Exactly - that's the point, to prove free of runtime errors.

I'm not sure what you mean by "SPARK guarantees this for the language; Rust tools must verify it per codebase" - does SPARK not need to verify separate codebases separately? Does it somehow work magically for all of your codebases at once?

It's clear at this point that neither of us will get convinced, and I think I said everything I had about this already.

Have fun developing with Ada!

rustc and Rust have some rather serious type system holes and other kinds of issues.

https://github.com/Speykious/cve-rs

https://github.com/lcnr/solver-woes/issues

That first one is an implementation bug that's never been discovered in the wild.

Regardless, all projects have bugs. It's not really germane to qualification, other than that qualification assumes that software has bugs and that you need to, well, qualify them and their impact.

> Certification to Rust starts to appear. Rust is young and its usage in regulated industries is just barely beginning.

Ferrocene has ISO 26262 qualification for the compiler, not verification tools. That's compiler correctness, not formal verification of programs. SPARK's GNATprove is qualified for proving program properties - fundamentally different.

> SPARK does not support the equivalent (shared mutable pointers) at all.

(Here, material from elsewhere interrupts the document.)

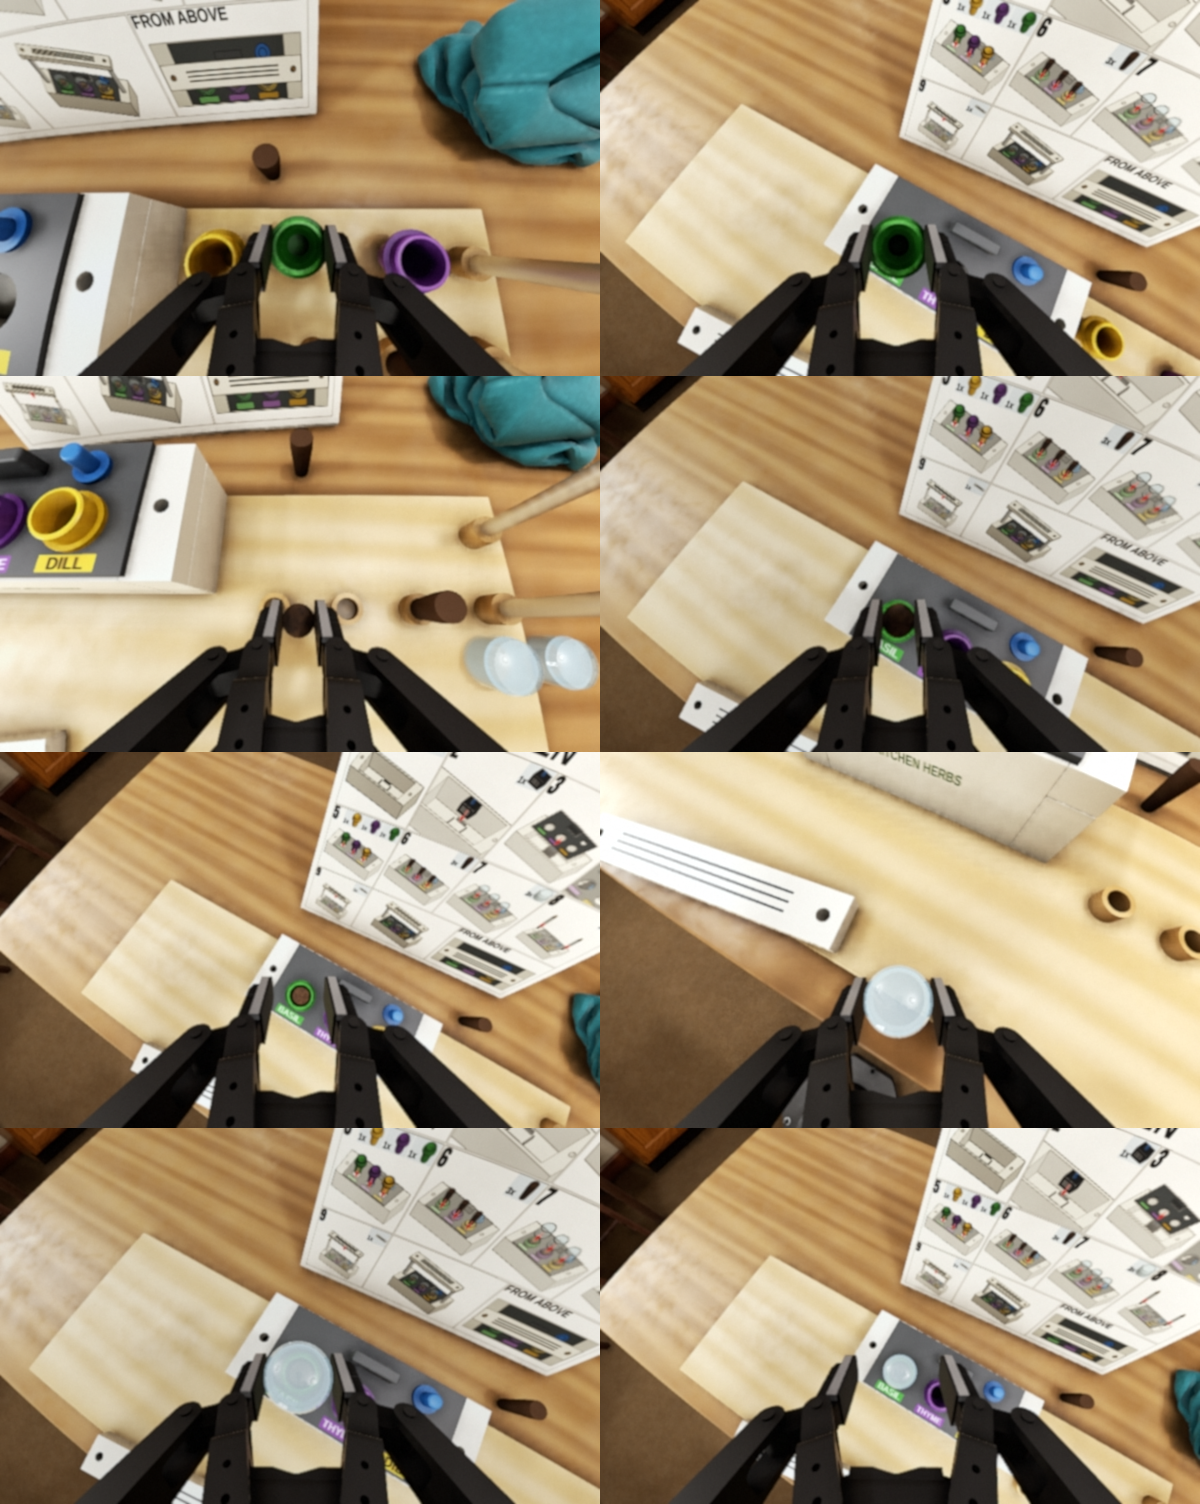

Rust verifies do with a heavy annotation burden. What's better?

SPARK supports controlled aliasing through ownership aspects and borrow/observ annotations - but these are designed into the verification framework, not bolted on. The key difference: SPARK's aliasing controls are part of the formal semantics and verified by GNATprove automatically. Rust's unsafe shared mutability requires external verification tools with manual proof burden. SPARK deliberately restricts aliasing patterns to those that remain efficiently verifiable: it's not "can't do it" it's "only allow patterns we can verify".

> Has the Ada compiler formally verified? No. So you're trusting the Ada type checker just as well.

Qualified compilers (GNAT Pro) undergo qualification per DO-178C/ED-12C. The difference: SPARK's semantics are formally defined independent of the compiler. Rust verification tools must trust rustc's implementation because Rust has no formal specification. When rustc changes behavior (happens frequently), verification tools break. SPARK's specification is stable.

> And if you have a script that generates some boilerplate code into your Ada project, is the script logic verified?

External build scripts are different from language features. Procedural macros are part of Rust's language definition and can access compiler internals. If you use external code generation with SPARK, you're explicitly stepping outside the language's guarantees - and safety standards require justification. Rust embeds this escape hatch in the language itself.

> I'm not sure what you mean by "SPARK guarantees this for the language; Rust tools must verify it per codebase"

SPARK: If your code compiles in the SPARK subset, overflow/division-by-zero/array bounds are automatically proven impossible by language rules. You can add contracts for functional correctness.

Rust tools: You must annotate code, write invariants, and run verification per program. The language provides memory safety via the type system, but not freedom from arithmetic errors or functional correctness. These must be proven per codebase with tools.

The distinction: language-level guarantees vs. per-program verification effort.

> It's clear at this point that neither of us will get convinced

Fair enough, but the fundamental difference is whether verification is a language property or a tool property. Both approaches have merit for different use cases.